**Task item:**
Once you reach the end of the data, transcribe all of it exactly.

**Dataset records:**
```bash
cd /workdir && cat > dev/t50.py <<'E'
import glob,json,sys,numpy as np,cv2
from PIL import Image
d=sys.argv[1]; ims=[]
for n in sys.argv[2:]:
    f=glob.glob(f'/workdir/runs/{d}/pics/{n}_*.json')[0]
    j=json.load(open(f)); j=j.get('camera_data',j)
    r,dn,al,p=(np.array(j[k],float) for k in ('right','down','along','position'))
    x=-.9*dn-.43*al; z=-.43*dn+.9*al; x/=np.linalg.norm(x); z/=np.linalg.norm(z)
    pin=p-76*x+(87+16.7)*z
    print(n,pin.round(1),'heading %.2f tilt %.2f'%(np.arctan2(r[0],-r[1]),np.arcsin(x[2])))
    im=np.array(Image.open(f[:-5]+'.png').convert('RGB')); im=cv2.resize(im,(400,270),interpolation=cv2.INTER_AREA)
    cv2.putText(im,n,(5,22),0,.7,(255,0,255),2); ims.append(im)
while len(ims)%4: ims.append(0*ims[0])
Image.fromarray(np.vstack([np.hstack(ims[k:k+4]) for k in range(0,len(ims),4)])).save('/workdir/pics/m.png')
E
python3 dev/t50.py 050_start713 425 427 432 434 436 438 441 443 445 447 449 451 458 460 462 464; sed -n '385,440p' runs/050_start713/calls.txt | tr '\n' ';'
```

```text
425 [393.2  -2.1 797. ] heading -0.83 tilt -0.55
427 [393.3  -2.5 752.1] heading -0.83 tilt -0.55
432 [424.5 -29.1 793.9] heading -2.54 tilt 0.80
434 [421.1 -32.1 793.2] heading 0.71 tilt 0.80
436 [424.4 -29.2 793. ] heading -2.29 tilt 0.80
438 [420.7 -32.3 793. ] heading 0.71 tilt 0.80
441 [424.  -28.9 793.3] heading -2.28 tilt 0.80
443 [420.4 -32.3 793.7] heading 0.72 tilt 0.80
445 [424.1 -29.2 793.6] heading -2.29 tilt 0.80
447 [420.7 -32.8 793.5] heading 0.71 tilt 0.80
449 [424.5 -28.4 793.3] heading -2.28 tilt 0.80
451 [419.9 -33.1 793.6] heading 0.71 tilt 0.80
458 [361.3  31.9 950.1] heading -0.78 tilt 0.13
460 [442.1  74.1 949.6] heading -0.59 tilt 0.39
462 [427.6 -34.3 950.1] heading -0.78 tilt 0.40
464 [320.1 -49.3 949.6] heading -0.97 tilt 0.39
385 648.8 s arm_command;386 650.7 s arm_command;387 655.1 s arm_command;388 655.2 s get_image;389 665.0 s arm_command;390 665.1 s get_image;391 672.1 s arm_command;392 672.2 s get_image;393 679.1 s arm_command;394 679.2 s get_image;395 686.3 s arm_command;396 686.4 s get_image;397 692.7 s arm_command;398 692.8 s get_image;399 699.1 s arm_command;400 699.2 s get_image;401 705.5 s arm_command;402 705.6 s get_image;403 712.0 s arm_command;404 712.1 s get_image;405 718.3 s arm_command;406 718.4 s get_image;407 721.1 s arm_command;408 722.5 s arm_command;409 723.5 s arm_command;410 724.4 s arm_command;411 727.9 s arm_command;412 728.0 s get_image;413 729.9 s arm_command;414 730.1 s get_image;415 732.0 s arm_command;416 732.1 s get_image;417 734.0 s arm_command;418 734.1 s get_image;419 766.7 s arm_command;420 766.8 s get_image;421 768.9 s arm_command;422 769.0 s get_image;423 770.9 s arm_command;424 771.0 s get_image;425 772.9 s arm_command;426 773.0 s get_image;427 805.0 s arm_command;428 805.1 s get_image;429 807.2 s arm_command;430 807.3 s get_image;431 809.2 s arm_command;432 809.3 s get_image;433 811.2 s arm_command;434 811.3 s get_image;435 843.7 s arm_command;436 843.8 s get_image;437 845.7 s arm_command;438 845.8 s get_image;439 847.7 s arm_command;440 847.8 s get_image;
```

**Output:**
```bash
cd /workdir && cat > dev/t50.py <<'E'
import glob,json,sys,numpy as np,cv2
from PIL import Image
d=sys.argv[1]; ims=[]
for n in sys.argv[2:]:
    f=glob.glob(f'/workdir/runs/{d}/pics/{n}_*.json')[0]
    j=json.load(open(f)); j=j.get('camera_data',j)
    r,dn,al,p=(np.array(j[k],float) for k in ('right','down','along','position'))
    x=-.9*dn-.43*al; z=-.43*dn+.9*al; x/=np.linalg.norm(x); z/=np.linalg.norm(z)
    pin=p-76*x+(87+16.7)*z
    print(n,pin.round(1),'heading %.2f tilt %.2f'%(np.arctan2(r[0],-r[1]),np.arcsin(x[2])))
    im=np.array(Image.open(f[:-5]+'.png').convert('RGB')); im=cv2.resize(im,(400,270),interpolation=cv2.INTER_AREA)
    cv2.putText(im,n,(5,22),0,.7,(255,0,255),2); ims.append(im)
while len(ims)%4: ims.append(0*ims[0])
Image.fromarray(np.vstack([np.hstack(ims[k:k+4]) for k in range(0,len(ims),4)])).save('/workdir/pics/m.png')
E
python3 dev/t50.py 050_start713 425 427 432 434 436 438 441 443 445 447 449 451 458 460 462 464; sed -n '385,440p' runs/050_start713/calls.txt | tr '\n' ';'
```

```text
425 [393.2  -2.1 797. ] heading -0.83 tilt -0.55
427 [393.3  -2.5 752.1] heading -0.83 tilt -0.55
432 [424.5 -29.1 793.9] heading -2.54 tilt 0.80
434 [421.1 -32.1 793.2] heading 0.71 tilt 0.80
436 [424.4 -29.2 793. ] heading -2.29 tilt 0.80
438 [420.7 -32.3 793. ] heading 0.71 tilt 0.80
441 [424.  -28.9 793.3] heading -2.28 tilt 0.80
443 [420.4 -32.3 793.7] heading 0.72 tilt 0.80
445 [424.1 -29.2 793.6] heading -2.29 tilt 0.80
447 [420.7 -32.8 793.5] heading 0.71 tilt 0.80
449 [424.5 -28.4 793.3] heading -2.28 tilt 0.80
451 [419.9 -33.1 793.6] heading 0.71 tilt 0.80
458 [361.3  31.9 950.1] heading -0.78 tilt 0.13
460 [442.1  74.1 949.6] heading -0.59 tilt 0.39
462 [427.6 -34.3 950.1] heading -0.78 tilt 0.40
464 [320.1 -49.3 949.6] heading -0.97 tilt 0.39
385 648.8 s arm_command;386 650.7 s arm_command;387 655.1 s arm_command;388 655.2 s get_image;389 665.0 s arm_command;390 665.1 s get_image;391 672.1 s arm_command;392 672.2 s get_image;393 679.1 s arm_command;394 679.2 s get_image;395 686.3 s arm_command;396 686.4 s get_image;397 692.7 s arm_command;398 692.8 s get_image;399 699.1 s arm_command;400 699.2 s get_image;401 705.5 s arm_command;402 705.6 s get_image;403 712.0 s arm_command;404 712.1 s get_image;405 718.3 s arm_command;406 718.4 s get_image;407 721.1 s arm_command;408 722.5 s arm_command;409 723.5 s arm_command;410 724.4 s arm_command;411 727.9 s arm_command;412 728.0 s get_image;413 729.9 s arm_command;414 730.1 s get_image;415 732.0 s arm_command;416 732.1 s get_image;417 734.0 s arm_command;418 734.1 s get_image;419 766.7 s arm_command;420 766.8 s get_image;421 768.9 s arm_command;422 769.0 s get_image;423 770.9 s arm_command;424 771.0 s get_image;425 772.9 s arm_command;426 773.0 s get_image;427 805.0 s arm_command;428 805.1 s get_image;429 807.2 s arm_command;430 807.3 s get_image;431 809.2 s arm_command;432 809.3 s get_image;433 811.2 s arm_command;434 811.3 s get_image;435 843.7 s arm_command;436 843.8 s get_image;437 845.7 s arm_command;438 845.8 s get_image;439 847.7 s arm_command;440 847.8 s get_image;
```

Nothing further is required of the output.